At the Junction Cafe

Two very different characters in an otherwise empty cafe, what could possibly go wrong as Buckle Collective introduces their first performance in the Brighton Fringe?

At the Junction Cafe

Lights up on Catherine (Nathalie Codsi), a bored and unhappy waitress who hates her job. Enter Mr Brockington (Jack Klaff), an upper class, rude, older man who is fixated on the loss of his daughter. Two very different characters in an otherwise empty cafe, what could possibly go wrong as Buckle Collective introduces their first performance in the Brighton Fringe?
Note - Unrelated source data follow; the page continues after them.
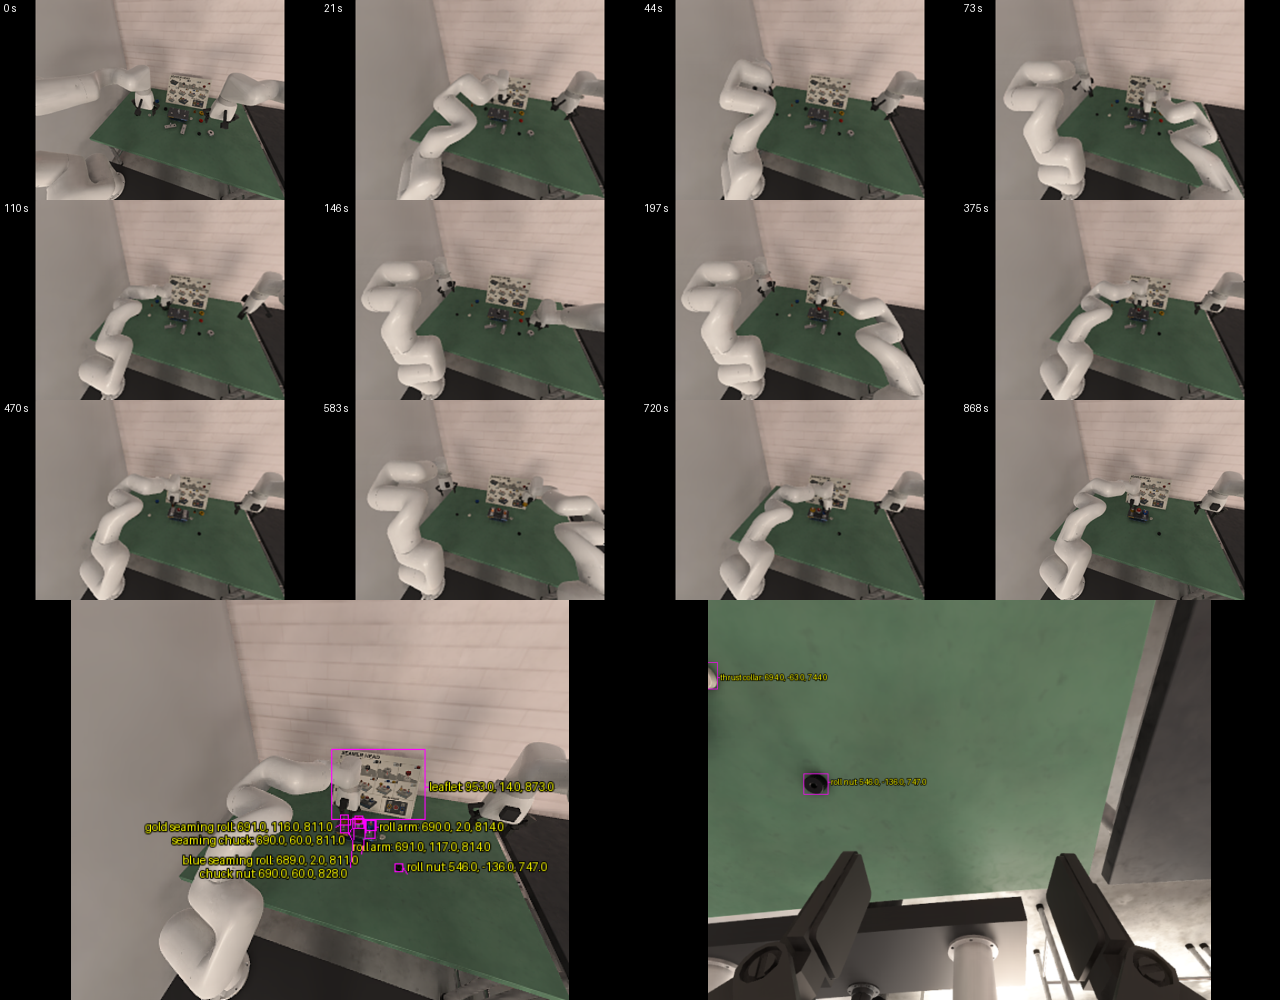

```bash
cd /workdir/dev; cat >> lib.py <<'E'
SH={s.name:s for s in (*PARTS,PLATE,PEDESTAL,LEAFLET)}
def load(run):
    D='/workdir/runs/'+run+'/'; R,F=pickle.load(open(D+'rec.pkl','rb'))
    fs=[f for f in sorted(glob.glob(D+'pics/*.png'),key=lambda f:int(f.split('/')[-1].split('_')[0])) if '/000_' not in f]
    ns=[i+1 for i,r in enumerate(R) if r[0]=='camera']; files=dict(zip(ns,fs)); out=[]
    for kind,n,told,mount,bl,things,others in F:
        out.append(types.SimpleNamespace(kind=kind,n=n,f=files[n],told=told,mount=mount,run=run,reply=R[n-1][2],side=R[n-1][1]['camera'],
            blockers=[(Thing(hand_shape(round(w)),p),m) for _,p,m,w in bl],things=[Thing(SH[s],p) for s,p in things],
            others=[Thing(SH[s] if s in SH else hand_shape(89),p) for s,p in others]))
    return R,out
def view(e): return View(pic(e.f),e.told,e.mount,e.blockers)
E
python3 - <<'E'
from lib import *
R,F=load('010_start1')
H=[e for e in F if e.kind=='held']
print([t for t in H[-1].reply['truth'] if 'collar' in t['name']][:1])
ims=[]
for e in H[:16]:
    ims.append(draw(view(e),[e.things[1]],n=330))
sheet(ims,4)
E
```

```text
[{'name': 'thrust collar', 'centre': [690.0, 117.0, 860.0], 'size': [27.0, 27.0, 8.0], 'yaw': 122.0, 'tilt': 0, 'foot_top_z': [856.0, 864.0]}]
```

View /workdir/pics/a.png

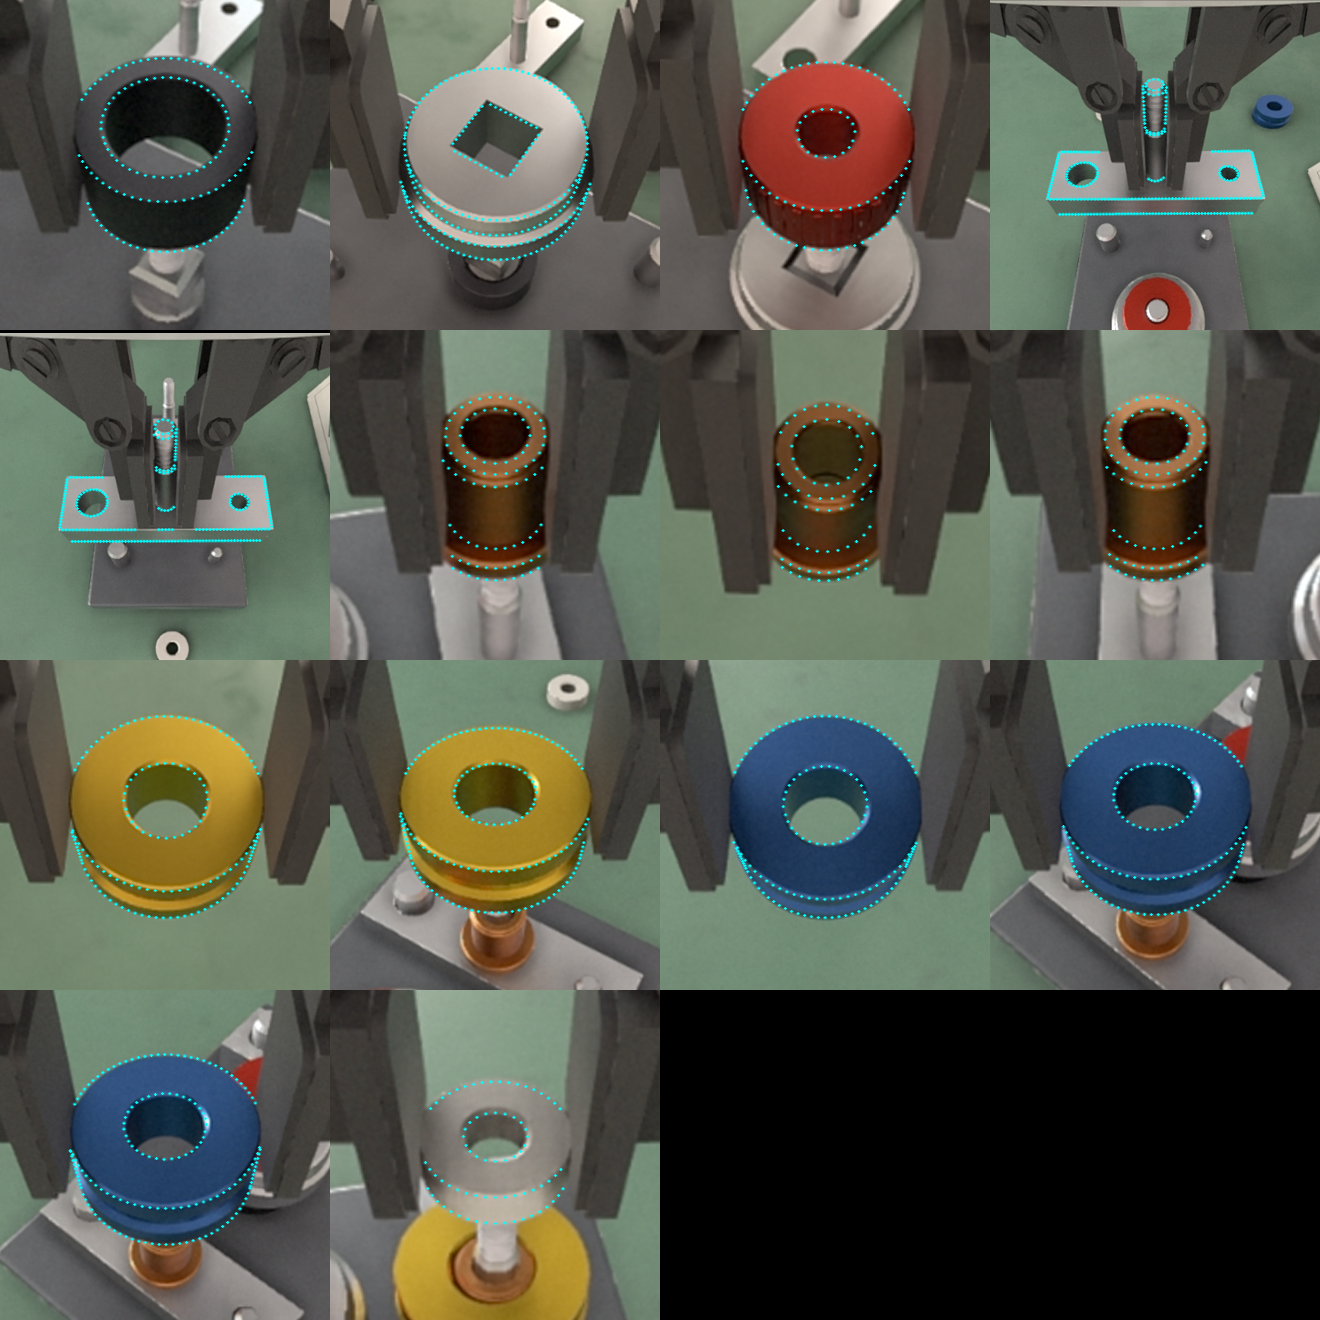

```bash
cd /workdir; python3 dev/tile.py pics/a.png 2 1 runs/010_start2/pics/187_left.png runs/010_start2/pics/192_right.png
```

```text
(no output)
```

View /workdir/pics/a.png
Throughout the performance we see both characters fade away from the present, lost in their memories, barely communicating with each other, if only to discuss the weather. Although we initially witness their first judgements of each other, we soon see similarities between the two emerging through the dialogue.

It is clear throughout the first twenty minutes, that this is all leading to a twist. Unfortunately, the direction of the script clicked about thirty minutes in. With hope that I was wrong I continued to watch as the plot unfolded into the cliche I had guessed and was disappointed when the play ended exactly as I was expecting. With a few changes to the dialogue, the audience could have been left wondering for much longer.

Lengthy monologues chock-a-block with descriptive language seemed to cause issues for Klaff as he struggled with the lines, pausing for longer than needed, stumbling and often causing the point to drag out and lose my attention. Codsi's fast paced lines and quick humour stood out in contrast, giving an impressively solid performance unphased by her co-star's problems. She switched to new characters without a flicker of hesitation and truly shined as the star of the performance.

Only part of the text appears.